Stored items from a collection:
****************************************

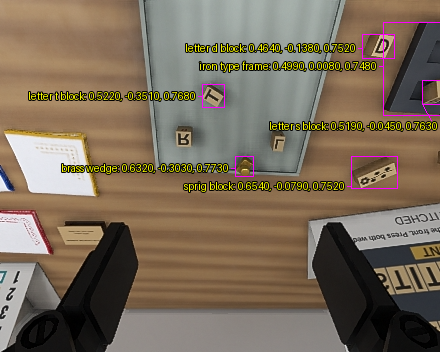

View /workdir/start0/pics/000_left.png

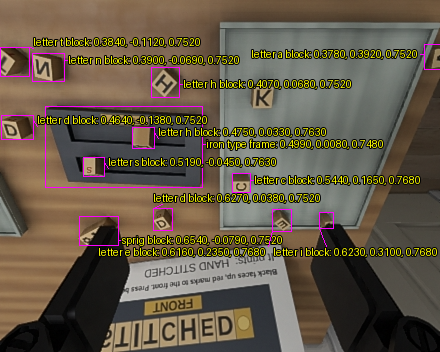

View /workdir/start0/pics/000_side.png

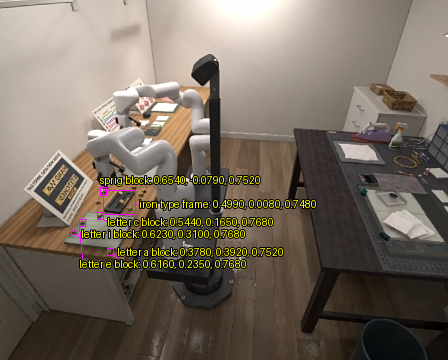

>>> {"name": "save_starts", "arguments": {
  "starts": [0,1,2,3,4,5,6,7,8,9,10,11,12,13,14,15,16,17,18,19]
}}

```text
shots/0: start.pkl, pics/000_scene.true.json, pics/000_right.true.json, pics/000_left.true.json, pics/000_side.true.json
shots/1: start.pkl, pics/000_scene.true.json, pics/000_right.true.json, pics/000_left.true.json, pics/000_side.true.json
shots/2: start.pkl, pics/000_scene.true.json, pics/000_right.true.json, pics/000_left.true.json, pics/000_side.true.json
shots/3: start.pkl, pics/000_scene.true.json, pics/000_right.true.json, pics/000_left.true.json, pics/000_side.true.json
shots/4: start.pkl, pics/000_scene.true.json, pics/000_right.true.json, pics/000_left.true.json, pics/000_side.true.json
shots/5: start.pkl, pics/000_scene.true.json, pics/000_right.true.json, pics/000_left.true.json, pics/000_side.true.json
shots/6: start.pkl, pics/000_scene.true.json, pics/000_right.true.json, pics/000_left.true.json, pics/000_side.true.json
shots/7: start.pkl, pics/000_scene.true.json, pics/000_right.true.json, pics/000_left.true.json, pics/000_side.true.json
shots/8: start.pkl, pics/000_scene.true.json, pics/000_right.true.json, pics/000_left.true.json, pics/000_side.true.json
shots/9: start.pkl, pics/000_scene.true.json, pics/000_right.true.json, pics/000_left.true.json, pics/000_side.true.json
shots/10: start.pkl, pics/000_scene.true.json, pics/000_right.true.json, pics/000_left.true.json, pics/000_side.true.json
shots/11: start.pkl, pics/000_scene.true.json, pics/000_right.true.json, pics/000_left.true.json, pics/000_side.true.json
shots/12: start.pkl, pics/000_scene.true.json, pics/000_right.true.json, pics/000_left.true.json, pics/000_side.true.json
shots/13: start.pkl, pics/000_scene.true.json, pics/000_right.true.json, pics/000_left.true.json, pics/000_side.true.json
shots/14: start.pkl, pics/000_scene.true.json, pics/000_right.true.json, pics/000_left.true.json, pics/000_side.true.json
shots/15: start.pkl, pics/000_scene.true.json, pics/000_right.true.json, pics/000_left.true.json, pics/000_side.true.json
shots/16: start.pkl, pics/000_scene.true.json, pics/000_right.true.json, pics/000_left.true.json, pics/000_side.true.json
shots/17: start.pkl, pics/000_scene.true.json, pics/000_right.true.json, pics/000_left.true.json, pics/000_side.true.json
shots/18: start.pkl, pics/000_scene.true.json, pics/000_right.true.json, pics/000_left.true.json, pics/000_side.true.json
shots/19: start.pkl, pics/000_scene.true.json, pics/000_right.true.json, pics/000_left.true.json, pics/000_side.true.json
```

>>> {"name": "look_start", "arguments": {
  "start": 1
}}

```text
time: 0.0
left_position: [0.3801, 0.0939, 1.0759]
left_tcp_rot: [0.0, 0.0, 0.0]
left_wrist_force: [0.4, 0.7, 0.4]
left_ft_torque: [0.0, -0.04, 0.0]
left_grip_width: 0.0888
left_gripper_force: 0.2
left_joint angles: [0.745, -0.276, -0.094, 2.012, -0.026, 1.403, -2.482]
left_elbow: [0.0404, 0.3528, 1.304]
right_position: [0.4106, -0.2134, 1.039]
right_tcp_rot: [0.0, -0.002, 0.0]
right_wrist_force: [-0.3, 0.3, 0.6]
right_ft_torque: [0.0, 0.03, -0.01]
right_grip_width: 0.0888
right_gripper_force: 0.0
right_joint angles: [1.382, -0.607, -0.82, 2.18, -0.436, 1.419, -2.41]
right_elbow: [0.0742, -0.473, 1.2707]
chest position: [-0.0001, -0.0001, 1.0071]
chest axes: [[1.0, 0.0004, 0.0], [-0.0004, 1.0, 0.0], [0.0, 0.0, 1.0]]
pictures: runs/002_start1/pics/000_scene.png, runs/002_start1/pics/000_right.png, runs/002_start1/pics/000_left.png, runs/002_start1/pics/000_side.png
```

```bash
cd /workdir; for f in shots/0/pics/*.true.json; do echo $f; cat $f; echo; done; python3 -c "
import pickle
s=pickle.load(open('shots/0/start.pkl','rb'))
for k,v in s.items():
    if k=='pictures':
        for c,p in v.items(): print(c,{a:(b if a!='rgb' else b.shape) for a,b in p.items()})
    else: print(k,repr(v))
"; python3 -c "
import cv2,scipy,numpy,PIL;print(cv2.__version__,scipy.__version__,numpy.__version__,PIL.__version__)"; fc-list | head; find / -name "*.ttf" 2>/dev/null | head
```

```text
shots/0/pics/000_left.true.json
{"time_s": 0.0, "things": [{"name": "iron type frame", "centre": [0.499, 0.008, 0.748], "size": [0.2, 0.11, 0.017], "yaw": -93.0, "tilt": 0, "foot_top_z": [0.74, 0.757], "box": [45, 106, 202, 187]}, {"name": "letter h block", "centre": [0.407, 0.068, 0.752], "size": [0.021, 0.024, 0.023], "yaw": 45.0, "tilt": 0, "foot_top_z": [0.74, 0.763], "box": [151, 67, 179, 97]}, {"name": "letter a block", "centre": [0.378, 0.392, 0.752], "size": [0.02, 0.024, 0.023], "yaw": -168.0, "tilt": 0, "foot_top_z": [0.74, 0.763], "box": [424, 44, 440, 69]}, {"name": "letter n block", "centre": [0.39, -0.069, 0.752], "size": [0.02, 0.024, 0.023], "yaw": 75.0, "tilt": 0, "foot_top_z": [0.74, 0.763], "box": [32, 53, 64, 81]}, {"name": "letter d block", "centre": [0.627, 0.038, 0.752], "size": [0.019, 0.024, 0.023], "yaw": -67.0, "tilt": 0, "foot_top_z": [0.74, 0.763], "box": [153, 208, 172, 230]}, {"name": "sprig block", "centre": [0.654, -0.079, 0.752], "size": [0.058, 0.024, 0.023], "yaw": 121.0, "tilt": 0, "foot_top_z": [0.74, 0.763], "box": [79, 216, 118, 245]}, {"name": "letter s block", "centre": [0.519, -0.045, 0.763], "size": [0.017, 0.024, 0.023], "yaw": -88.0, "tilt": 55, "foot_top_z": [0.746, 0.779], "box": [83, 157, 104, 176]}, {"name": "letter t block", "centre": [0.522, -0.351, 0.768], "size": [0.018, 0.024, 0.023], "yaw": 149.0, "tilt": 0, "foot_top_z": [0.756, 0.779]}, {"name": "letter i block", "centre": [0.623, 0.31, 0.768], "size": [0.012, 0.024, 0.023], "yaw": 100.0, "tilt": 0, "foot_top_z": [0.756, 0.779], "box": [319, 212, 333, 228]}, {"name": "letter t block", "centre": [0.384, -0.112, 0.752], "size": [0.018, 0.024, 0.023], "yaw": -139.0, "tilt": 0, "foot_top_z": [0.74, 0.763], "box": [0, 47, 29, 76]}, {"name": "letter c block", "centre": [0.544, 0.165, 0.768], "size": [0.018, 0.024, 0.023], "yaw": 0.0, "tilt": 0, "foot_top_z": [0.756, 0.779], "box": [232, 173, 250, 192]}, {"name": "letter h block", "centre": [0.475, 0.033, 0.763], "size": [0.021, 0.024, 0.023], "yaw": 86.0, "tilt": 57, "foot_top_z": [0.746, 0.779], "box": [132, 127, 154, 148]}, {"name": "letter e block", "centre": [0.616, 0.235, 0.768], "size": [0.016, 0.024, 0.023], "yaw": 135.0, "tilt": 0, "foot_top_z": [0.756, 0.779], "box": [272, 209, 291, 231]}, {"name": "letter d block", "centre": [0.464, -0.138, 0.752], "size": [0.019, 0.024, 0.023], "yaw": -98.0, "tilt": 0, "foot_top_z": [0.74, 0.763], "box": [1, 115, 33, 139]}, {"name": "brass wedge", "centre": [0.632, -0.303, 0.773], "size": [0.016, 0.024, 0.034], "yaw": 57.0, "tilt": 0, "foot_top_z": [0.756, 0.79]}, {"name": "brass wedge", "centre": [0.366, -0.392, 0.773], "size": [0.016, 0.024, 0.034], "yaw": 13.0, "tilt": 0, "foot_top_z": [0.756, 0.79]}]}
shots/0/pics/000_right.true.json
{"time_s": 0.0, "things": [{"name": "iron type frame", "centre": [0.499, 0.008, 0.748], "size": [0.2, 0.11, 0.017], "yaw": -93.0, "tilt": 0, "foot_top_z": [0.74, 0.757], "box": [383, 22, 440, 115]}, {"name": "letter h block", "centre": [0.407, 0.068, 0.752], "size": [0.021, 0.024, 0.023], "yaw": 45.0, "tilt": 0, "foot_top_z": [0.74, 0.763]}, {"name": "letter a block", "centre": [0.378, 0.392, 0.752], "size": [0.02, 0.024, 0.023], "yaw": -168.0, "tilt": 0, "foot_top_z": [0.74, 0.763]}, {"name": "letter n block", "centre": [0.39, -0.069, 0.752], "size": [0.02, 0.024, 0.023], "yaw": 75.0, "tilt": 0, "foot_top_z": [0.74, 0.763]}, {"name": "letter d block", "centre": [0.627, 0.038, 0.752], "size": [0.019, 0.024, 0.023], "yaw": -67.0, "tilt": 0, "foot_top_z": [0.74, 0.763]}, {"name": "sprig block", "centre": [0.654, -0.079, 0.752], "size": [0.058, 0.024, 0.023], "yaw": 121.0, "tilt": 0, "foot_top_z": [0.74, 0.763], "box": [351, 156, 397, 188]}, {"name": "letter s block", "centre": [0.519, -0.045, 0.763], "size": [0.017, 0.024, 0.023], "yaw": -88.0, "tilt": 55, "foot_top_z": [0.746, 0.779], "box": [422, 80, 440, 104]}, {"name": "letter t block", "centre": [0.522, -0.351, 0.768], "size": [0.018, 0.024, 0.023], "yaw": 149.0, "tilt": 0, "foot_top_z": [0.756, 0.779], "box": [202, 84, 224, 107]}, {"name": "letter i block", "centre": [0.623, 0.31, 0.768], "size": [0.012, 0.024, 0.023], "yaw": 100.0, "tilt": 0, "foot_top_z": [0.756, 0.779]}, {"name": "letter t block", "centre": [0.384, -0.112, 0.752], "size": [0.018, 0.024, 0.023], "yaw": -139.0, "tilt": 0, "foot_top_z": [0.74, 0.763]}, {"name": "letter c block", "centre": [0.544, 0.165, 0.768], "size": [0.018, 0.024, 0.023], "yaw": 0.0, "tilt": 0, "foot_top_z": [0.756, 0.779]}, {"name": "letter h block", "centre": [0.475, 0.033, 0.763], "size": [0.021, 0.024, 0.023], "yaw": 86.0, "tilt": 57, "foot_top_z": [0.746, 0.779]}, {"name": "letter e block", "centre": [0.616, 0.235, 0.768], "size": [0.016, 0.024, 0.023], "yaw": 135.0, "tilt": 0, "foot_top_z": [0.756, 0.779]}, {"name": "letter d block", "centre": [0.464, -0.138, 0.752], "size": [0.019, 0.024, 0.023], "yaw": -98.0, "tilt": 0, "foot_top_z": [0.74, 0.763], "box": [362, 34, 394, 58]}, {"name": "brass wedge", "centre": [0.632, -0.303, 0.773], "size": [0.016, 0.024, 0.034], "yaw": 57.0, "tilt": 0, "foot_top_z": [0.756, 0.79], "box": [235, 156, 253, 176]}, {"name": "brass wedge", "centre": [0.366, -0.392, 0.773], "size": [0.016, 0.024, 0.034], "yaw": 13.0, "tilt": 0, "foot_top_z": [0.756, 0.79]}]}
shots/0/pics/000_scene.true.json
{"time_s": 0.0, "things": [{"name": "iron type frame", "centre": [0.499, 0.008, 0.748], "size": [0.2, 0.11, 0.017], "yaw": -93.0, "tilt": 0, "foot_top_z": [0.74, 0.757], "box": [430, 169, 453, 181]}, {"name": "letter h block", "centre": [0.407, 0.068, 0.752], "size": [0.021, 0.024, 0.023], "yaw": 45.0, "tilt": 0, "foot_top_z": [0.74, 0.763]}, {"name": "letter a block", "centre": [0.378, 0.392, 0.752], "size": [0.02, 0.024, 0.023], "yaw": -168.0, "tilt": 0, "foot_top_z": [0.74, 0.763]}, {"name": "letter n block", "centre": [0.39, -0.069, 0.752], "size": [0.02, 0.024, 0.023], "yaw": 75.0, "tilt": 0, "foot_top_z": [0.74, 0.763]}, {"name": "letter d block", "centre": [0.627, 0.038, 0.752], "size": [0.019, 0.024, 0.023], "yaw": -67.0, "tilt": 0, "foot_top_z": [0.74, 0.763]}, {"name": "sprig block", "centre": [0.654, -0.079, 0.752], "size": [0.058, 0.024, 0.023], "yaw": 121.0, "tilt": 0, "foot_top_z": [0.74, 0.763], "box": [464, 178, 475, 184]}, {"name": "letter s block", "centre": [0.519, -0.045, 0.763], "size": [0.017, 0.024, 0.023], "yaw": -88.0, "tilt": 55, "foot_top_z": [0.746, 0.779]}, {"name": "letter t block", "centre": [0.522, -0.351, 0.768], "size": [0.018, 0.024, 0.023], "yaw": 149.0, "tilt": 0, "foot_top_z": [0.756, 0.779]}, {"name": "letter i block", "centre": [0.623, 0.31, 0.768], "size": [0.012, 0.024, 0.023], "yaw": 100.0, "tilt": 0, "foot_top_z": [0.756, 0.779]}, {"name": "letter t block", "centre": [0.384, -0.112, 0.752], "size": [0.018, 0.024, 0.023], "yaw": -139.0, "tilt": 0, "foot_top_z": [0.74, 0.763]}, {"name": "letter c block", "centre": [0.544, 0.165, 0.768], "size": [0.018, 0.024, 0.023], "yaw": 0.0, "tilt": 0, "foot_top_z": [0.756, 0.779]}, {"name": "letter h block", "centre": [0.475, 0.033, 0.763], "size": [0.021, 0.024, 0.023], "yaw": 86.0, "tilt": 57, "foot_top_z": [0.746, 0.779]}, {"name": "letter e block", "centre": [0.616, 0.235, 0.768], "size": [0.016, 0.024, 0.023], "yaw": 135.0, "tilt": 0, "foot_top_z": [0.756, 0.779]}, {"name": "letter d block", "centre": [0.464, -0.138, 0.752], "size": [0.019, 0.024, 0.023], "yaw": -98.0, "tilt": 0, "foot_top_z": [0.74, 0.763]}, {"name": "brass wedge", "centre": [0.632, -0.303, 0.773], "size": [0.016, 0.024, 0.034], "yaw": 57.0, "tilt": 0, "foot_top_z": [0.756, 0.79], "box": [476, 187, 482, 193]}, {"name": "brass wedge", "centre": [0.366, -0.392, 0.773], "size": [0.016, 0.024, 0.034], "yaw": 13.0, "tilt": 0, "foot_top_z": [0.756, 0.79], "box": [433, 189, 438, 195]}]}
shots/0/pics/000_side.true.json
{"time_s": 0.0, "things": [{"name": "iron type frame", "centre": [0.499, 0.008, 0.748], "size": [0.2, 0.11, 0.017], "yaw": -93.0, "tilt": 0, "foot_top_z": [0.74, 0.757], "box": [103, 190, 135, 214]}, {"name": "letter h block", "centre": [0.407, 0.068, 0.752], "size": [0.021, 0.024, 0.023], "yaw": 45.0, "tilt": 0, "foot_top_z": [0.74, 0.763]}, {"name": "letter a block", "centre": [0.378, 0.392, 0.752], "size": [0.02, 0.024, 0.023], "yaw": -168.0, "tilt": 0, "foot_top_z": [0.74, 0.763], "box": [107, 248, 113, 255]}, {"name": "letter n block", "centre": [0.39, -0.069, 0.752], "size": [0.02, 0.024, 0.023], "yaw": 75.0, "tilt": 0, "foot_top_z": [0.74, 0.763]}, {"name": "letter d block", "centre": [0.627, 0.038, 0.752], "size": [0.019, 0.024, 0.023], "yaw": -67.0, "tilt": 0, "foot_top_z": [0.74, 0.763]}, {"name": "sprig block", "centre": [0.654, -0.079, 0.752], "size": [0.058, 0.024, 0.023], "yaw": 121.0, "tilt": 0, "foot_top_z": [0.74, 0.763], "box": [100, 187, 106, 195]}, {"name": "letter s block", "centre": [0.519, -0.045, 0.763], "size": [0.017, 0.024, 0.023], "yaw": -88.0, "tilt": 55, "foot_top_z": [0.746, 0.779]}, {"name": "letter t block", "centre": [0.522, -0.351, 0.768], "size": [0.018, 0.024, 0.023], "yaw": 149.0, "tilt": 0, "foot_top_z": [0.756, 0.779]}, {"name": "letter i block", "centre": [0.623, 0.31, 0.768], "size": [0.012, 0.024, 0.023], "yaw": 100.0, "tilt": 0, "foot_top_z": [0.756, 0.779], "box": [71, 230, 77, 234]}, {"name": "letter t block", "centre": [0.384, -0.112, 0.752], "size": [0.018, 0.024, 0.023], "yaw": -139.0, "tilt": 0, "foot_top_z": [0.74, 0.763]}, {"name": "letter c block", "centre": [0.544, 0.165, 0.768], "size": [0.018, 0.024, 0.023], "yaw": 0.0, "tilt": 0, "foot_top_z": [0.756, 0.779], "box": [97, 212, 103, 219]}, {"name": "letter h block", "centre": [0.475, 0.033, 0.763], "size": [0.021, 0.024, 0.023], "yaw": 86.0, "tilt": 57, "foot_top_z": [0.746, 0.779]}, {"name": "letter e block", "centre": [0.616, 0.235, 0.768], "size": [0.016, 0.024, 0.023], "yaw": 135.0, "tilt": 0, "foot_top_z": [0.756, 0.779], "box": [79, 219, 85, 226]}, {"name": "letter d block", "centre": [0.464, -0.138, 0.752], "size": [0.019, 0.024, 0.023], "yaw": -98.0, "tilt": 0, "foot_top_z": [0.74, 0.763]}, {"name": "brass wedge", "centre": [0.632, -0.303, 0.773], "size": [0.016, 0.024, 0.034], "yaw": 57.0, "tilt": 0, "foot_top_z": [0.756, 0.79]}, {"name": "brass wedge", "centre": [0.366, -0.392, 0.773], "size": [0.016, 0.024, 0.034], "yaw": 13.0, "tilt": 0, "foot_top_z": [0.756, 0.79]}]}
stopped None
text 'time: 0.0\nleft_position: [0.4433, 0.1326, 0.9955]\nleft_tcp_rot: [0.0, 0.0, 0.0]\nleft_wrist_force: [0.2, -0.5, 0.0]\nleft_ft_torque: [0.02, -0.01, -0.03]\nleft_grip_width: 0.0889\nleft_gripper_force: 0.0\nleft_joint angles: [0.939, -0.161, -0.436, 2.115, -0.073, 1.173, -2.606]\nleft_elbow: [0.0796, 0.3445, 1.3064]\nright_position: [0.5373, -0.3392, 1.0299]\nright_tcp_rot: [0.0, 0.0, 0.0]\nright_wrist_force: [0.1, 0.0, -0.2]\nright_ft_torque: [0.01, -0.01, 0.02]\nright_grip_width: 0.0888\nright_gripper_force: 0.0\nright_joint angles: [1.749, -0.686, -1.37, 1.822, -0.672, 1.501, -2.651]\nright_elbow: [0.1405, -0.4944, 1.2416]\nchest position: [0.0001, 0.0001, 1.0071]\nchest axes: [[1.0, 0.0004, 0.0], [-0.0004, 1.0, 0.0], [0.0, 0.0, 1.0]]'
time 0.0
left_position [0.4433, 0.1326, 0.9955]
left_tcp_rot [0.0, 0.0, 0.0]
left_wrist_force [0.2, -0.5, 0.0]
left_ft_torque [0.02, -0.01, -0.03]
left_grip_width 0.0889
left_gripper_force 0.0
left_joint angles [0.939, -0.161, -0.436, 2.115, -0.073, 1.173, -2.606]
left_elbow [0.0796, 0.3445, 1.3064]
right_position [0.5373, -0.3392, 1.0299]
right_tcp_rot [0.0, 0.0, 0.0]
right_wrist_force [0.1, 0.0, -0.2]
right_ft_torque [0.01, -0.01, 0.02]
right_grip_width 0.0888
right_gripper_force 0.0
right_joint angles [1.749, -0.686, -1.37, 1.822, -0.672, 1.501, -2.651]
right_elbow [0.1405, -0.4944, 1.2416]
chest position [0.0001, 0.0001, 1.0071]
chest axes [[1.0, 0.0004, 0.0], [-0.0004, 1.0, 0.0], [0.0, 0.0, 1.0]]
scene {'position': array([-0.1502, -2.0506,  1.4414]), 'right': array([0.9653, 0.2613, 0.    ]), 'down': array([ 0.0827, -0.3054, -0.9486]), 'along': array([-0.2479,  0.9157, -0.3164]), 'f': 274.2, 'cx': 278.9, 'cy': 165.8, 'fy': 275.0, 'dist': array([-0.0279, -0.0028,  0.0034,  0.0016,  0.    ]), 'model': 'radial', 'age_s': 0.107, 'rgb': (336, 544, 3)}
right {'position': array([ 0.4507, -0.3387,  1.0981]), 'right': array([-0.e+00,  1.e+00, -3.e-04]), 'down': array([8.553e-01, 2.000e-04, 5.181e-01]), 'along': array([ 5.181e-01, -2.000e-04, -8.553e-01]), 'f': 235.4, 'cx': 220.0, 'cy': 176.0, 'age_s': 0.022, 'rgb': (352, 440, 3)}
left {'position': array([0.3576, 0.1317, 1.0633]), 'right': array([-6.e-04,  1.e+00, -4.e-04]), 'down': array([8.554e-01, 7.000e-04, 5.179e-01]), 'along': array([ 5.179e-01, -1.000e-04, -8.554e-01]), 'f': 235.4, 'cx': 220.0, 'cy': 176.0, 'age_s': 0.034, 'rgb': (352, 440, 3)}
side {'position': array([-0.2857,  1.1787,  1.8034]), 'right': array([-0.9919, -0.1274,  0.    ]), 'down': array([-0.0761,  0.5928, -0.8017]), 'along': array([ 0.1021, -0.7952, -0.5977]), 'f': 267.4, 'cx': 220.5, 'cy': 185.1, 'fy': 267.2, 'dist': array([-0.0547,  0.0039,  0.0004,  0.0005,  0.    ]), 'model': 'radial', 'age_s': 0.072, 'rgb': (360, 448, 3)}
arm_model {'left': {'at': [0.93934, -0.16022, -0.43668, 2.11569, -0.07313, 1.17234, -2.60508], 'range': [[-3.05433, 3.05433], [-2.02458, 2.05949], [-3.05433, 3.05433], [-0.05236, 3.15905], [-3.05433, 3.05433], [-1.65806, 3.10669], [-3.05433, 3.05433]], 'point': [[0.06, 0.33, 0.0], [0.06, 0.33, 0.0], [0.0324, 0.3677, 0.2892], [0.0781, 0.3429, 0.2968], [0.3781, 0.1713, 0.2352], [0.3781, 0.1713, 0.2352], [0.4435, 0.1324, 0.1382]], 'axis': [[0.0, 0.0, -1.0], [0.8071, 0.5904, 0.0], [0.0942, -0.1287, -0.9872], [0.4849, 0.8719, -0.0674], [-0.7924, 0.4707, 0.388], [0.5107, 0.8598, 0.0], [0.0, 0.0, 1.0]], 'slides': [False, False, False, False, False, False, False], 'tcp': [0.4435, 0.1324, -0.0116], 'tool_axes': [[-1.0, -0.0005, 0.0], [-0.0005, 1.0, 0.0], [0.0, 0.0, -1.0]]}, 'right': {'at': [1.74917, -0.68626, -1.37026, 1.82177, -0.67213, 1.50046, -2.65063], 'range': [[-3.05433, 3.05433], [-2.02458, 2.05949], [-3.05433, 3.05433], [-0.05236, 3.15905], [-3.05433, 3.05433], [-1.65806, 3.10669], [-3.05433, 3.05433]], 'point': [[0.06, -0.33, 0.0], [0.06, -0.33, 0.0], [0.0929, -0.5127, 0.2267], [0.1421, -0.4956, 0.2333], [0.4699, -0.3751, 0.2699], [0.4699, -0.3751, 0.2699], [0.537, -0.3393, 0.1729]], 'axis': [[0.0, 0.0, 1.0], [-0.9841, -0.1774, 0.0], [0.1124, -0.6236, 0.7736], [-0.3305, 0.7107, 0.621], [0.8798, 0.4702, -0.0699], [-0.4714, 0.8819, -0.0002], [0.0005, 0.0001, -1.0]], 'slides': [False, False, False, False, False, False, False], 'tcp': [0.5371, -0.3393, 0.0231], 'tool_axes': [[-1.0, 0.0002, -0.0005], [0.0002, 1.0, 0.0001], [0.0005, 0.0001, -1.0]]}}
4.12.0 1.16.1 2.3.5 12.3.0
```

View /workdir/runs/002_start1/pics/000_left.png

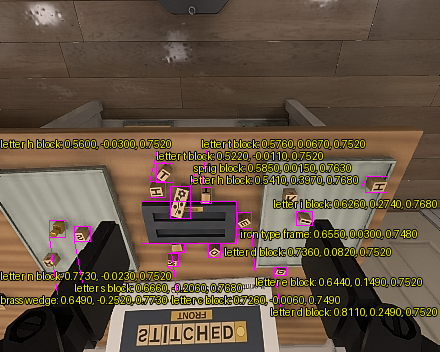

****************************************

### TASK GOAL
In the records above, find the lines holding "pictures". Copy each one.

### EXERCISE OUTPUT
pictures: runs/002_start1/pics/000_scene.png, runs/002_start1/pics/000_right.png, runs/002_start1/pics/000_left.png, runs/002_start1/pics/000_side.png
    if k=='pictures':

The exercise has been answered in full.